Second, the registration of a domain name that reproduces a trademark in its entirety (being identical or confusingly similar to such trademark) by an individual or entity that has no relationship to that mark, without any reasonable explanation on the motives for the registration, may be suggestive of opportunistic bad faith. See Ebay Inc. v. Wangming, WIPO Case No. D2006-1107; Veuve Clicquot Ponsardin, Maison Fondée en 1772 v. The Polygenix Group Co., WIPO Case No. D2000-0163.
Third, the Respondent's offer to sell the Disputed Domain Name for valuable consideration likely in excess of its documented out-of-pocket costs directly related to the Disputed Domain Name is also evidence of the Respondent's bad faith registration and use under paragraph 4(b) of the Policy. It is no defense to bad faith use that the Respondent owned the Disputed Domain Name since 2016 without receiving any notice of infringement to date, although it offered it for sale since then.

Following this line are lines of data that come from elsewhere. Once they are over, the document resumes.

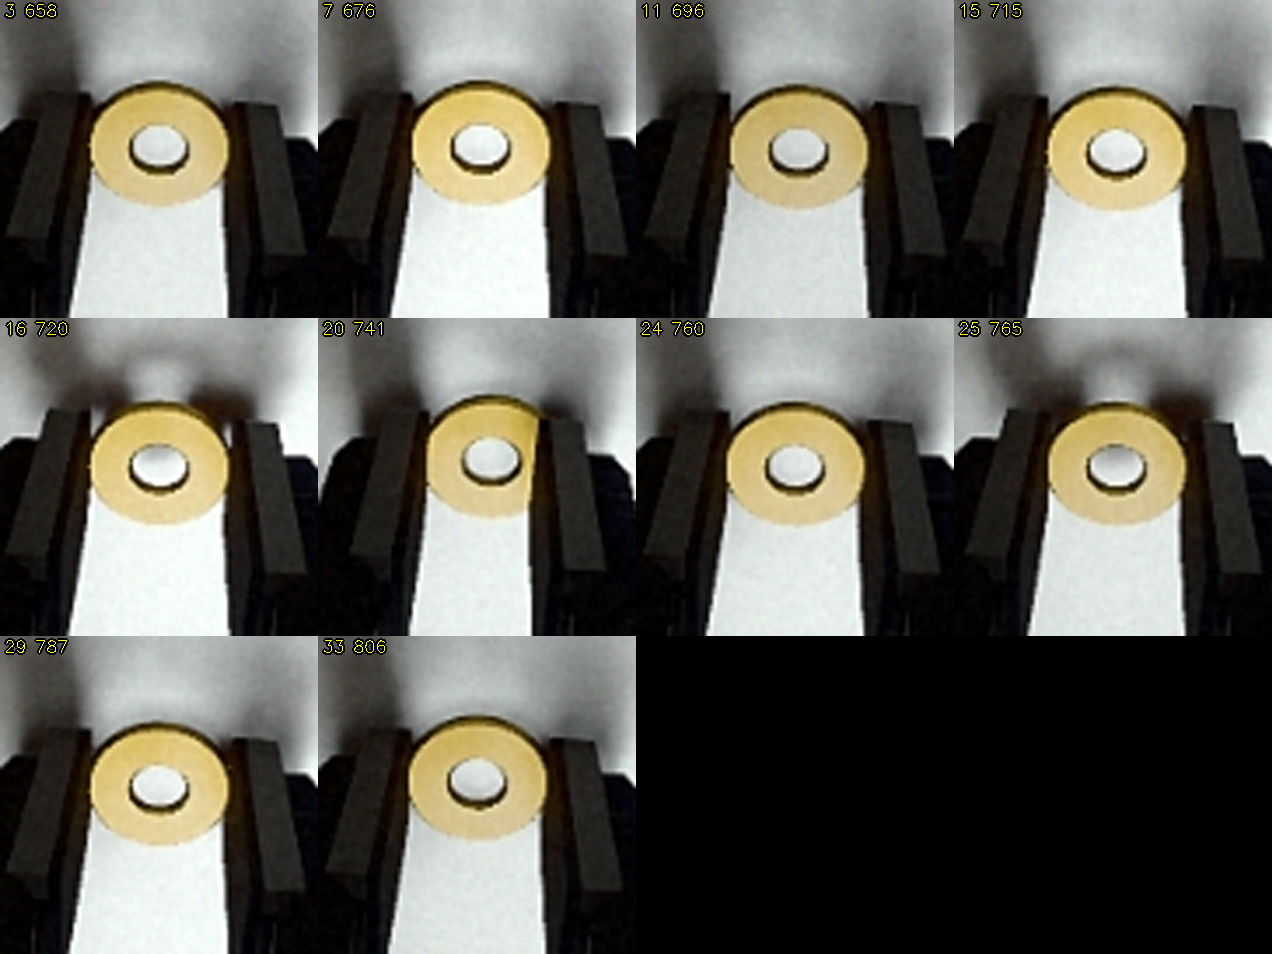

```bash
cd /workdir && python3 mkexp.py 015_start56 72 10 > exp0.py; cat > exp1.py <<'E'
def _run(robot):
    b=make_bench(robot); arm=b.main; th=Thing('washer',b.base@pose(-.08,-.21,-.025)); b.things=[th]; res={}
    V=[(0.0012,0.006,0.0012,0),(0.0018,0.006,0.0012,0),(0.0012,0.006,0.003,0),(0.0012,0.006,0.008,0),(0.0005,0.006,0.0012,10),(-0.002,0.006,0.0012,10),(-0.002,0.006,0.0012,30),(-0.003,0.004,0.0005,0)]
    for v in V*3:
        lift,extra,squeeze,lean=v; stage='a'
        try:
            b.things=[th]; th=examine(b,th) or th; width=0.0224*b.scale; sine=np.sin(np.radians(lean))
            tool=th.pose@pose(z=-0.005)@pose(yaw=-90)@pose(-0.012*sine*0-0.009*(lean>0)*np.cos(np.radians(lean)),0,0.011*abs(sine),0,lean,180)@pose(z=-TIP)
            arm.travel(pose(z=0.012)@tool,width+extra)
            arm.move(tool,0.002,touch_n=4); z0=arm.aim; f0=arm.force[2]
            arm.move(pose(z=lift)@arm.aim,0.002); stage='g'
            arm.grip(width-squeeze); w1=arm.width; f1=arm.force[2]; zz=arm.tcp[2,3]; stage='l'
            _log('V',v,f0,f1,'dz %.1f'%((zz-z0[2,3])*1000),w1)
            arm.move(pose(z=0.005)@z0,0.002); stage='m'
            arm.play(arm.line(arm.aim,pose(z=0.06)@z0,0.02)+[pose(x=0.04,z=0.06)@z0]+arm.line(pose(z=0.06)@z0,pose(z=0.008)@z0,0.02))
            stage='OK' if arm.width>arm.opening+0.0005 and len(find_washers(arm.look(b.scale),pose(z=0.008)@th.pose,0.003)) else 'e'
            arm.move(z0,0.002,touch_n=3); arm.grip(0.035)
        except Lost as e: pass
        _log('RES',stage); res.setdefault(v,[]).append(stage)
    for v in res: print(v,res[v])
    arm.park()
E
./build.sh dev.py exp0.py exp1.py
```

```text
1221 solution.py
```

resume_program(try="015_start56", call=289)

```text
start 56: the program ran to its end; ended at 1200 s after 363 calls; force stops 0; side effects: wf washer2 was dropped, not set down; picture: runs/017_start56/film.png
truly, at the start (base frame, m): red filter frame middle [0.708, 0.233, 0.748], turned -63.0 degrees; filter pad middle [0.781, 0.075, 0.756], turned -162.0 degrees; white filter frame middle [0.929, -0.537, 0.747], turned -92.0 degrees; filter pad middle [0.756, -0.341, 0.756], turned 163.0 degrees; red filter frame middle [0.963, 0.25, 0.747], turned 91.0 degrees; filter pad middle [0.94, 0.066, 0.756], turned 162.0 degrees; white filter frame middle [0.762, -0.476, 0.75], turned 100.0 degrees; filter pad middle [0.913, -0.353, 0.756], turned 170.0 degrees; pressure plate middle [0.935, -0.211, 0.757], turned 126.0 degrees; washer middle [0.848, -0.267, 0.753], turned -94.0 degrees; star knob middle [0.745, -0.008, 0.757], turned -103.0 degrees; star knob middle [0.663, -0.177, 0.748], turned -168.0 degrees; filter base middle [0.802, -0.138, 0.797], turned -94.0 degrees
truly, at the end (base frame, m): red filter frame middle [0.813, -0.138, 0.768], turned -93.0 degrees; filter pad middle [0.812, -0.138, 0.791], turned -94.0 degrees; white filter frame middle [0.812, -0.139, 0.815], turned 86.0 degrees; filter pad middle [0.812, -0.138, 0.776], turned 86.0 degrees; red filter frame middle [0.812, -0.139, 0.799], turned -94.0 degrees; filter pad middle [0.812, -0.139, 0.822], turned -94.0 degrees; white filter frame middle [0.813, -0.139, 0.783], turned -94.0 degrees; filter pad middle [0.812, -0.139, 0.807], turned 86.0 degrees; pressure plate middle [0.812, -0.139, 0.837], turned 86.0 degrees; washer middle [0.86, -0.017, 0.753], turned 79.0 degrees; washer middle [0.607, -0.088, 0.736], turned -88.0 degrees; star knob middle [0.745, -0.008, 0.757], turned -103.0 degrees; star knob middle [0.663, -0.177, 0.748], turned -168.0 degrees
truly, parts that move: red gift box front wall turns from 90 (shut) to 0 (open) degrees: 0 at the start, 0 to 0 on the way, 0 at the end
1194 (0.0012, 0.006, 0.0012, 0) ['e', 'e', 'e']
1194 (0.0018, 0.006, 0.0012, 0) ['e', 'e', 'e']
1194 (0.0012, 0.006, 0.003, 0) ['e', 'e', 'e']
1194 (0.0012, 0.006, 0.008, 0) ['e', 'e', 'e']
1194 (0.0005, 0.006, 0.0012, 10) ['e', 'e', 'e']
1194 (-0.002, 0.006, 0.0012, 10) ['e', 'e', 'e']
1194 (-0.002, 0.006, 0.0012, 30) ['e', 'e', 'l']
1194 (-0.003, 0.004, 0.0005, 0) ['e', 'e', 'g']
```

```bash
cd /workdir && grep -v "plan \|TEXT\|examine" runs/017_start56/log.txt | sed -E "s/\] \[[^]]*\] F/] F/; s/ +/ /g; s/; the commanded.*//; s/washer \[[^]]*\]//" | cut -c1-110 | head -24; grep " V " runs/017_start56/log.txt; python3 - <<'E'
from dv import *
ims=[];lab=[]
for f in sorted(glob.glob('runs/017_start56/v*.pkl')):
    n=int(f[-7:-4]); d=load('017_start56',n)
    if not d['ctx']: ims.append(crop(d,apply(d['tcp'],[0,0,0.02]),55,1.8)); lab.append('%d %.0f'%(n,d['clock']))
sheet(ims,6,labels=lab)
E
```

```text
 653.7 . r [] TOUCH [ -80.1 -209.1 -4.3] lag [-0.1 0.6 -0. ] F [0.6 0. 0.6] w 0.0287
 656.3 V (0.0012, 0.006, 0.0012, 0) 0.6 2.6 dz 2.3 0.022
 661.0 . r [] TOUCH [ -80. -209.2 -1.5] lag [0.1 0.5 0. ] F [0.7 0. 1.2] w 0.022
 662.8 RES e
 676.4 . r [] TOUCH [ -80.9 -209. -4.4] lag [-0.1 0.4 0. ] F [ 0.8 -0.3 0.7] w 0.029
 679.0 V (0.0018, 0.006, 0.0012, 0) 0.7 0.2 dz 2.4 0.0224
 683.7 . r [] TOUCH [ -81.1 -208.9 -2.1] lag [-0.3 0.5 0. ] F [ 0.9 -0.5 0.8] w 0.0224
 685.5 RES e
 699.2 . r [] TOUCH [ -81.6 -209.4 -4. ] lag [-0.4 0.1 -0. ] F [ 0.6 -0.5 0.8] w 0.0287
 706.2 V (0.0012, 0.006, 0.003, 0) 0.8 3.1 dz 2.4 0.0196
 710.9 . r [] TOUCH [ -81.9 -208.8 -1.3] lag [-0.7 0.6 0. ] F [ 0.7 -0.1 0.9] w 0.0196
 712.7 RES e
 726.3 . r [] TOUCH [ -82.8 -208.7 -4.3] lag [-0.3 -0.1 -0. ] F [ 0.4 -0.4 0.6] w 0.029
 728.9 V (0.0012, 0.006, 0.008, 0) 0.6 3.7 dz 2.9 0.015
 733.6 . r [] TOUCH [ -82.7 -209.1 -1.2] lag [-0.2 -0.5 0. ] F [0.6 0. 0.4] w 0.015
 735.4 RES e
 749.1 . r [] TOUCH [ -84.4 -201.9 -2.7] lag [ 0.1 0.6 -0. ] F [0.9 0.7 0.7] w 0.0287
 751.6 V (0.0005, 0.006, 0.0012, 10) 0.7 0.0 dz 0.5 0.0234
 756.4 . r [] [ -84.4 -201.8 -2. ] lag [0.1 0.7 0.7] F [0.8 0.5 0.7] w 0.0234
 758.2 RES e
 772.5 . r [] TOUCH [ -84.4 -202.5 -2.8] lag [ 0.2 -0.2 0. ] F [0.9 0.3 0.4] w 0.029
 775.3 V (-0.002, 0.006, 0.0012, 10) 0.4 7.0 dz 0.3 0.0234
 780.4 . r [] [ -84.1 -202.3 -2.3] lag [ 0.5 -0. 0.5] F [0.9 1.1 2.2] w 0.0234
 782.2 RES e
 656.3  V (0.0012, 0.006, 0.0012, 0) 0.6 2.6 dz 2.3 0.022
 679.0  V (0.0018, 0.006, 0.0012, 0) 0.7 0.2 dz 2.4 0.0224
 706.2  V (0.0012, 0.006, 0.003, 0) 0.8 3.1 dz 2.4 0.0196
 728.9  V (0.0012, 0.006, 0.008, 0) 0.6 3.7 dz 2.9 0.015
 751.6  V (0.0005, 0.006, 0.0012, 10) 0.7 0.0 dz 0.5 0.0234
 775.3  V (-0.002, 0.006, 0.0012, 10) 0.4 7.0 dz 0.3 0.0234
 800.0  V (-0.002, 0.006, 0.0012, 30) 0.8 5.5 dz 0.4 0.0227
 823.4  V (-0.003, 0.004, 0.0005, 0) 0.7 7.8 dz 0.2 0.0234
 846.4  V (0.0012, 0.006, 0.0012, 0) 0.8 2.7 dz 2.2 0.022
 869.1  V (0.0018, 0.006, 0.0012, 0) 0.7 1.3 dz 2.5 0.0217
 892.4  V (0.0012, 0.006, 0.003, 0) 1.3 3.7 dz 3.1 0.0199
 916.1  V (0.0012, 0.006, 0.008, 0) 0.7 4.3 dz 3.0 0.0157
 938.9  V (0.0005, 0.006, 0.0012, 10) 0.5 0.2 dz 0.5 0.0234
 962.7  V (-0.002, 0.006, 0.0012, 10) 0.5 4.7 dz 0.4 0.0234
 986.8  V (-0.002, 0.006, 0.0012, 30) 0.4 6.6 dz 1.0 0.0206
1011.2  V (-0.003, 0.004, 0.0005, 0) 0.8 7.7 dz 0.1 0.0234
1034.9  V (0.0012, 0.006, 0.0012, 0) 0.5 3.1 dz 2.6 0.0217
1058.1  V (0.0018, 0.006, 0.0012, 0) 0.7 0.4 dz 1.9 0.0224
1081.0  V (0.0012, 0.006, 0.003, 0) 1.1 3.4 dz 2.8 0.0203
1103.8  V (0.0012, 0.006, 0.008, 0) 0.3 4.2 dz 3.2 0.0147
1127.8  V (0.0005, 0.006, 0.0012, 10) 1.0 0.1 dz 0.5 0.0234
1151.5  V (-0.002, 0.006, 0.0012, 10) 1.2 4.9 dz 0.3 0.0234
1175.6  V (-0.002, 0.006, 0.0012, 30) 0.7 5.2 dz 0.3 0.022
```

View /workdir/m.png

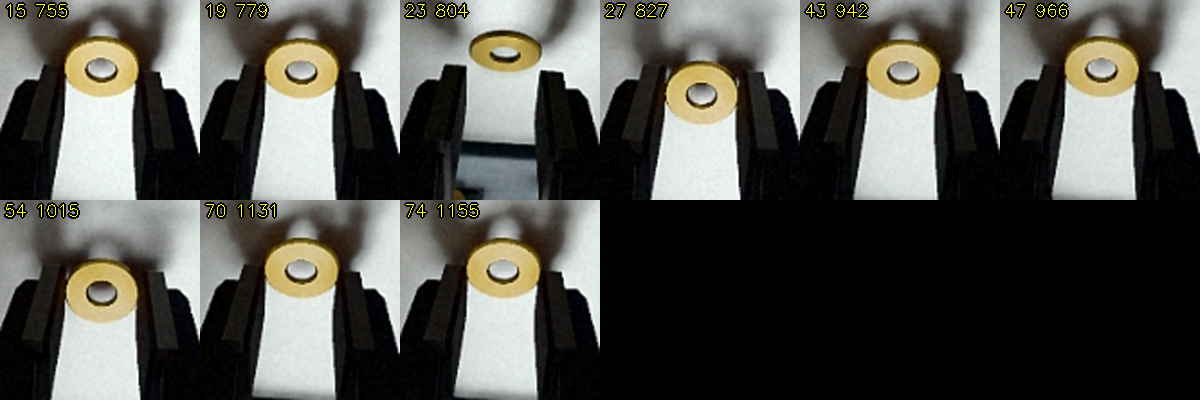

Finally, the Respondent’s registration of the Disputed Domain Name was an attempt to disrupt the Complainant’s business by diverting Internet users who were searching for the Complainant’s products and services at its official website as well as to prevent the Complainant from registering the Disputed Domain Name. See Banco Bradesco S.A. v. Fernando Camacho Bohm, WIPO Case No. D2010-1552. The Panel thus concludes that the Respondent has registered and is using the Disputed Domain Name in bad faith.
Accordingly, the Panel finds that the third element of paragraph 4(a) of the Policy has been met by the Complainant.
For the foregoing reasons, in accordance with paragraphs 4(i) of the Policy and 15 of the Rules, the Panel orders that the Disputed Domain Name <ivecogroup.com> be transferred to the Complainant.